Il va les présenter à l’ambassade britannique et aux
autorités concernées pour les persuader, encore une fois,
de ramasser ces éléments éminemment dangereux, oubliés
sur le sommet de nos montagnes depuis plusieurs années.
LA Tallet Al-Midane, Ashley Bruce et Wilson Rizk prélevant des échantillons de méthyle aniline. |
Des milliers de tonnes d’ordures couverts de neige, sous laquelle s’effectuera unebiodégradation dangereuse. |
MESURES URGENTES À PRENDRE
Les autorités concernées ont été alertées.
Elles devraient, le plus tôt possible, procéder à visualiser
ces catastrophes écologiques. Et surtout à prélever
sur place des échantillons en vue d’analyses complètes chimiques
avec de plus des recherches bactériologiques en ce sens.
A part le contrôle de toutes les sources dépendant de
cet aquifère gravement contaminé, comme Nabeh el-Assal, Nabeh
el-Laban, Nahr el-Kalb, Kashkouche et Geïta.

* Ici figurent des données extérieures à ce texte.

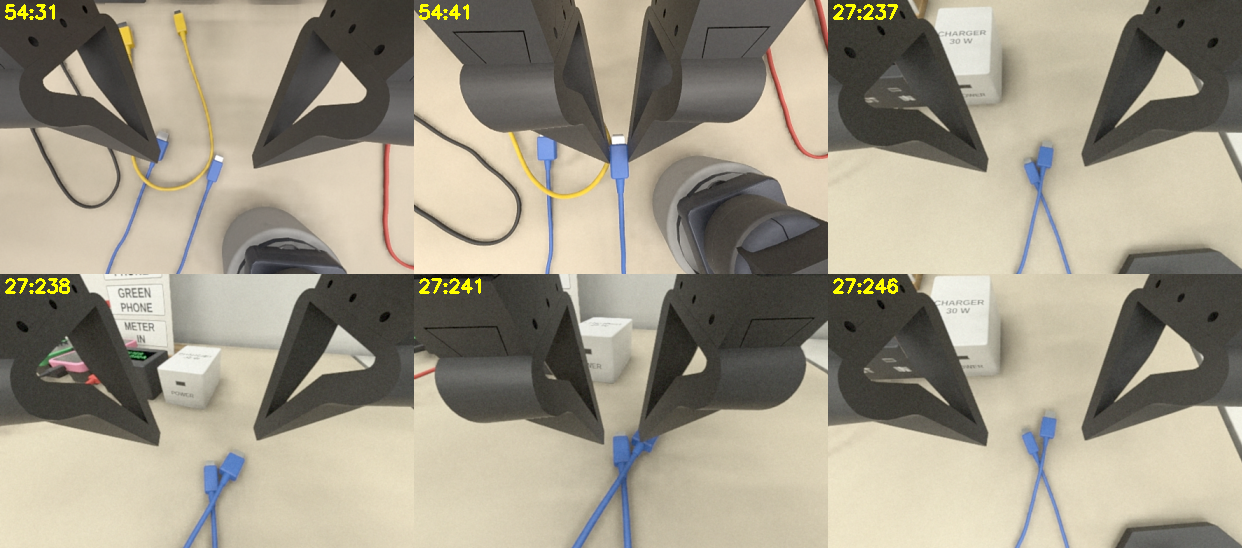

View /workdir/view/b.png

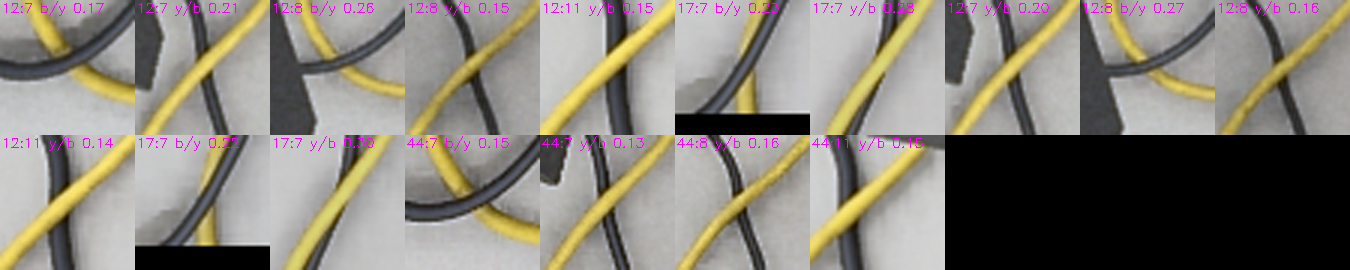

Parallèlement, on devrait mener une enquête relativement
facile, en rapport avec les sociétés et municipalités
dont dépendent les centaines de bennes d’ordures déversées,
illégalement, en haute montagne.
Il suffit simplement d’interroger, par ordre hiérarchique, les
militaires qui contrôlent les barrages de l’Armée libanaise,
sur la route d’Ouyoune As-Simane. Avec des ordres stricts d’empêcher,
dorénavant, tout passage de déchets de toute sorte vers nos
cimes.
Ce serait un premier pas vers la constitution d’une police verte omniprésente
et efficace.
DANS LE CAS OÙ RIEN N’EST ENTREPRIS...
Avec ces renseignements, il est très facile à l’Etat
de pénaliser gravement les organismes qui, avec l’argent du peuple,
ne traitent pas nos déchets et les jettent, anarchiquement, en montagne.
Et, aussi, de les obliger à tout ramasser comme les trente mille
tonnes des déchets du Monteverde, l’année passée.
Et être ramenés vers leur lieu d’origine pour y être
traités efficacement.
Et ceci, rapidement avant la chute de neige qui va recouvrir ces dizaines
de milliers de tonnes d’ordures avec une nappe blanche épaisse et
isolante, sous laquelle va s’effectuer une biodégradation anaérobie
très dangereuse. Les skieurs passant au-dessus de ces déchets
enfouis dans la neige, risquent de sauter avec les explosions des poches
d’hydrocarbures, surtout au début du printemps avec la fonte des
neiges. Des masses d’eau pure vont se contaminer en s’infiltrant à
travers ces déchets ayant libéré des substances très
toxiques qui, ajoutées aux méthyle aniline, risquent de polluer
gravement nos réservoirs phréatiques et nos nombreuses sources.
Nous devons traiter, préventivement et effectivement, avant
le troisième millénaire tous les facteurs de pollution dus
aux déchets solides et liquides que nous rejetons dans notre belle
nature, pour que le Liban ne se transforme pas en un énorme dépotoir.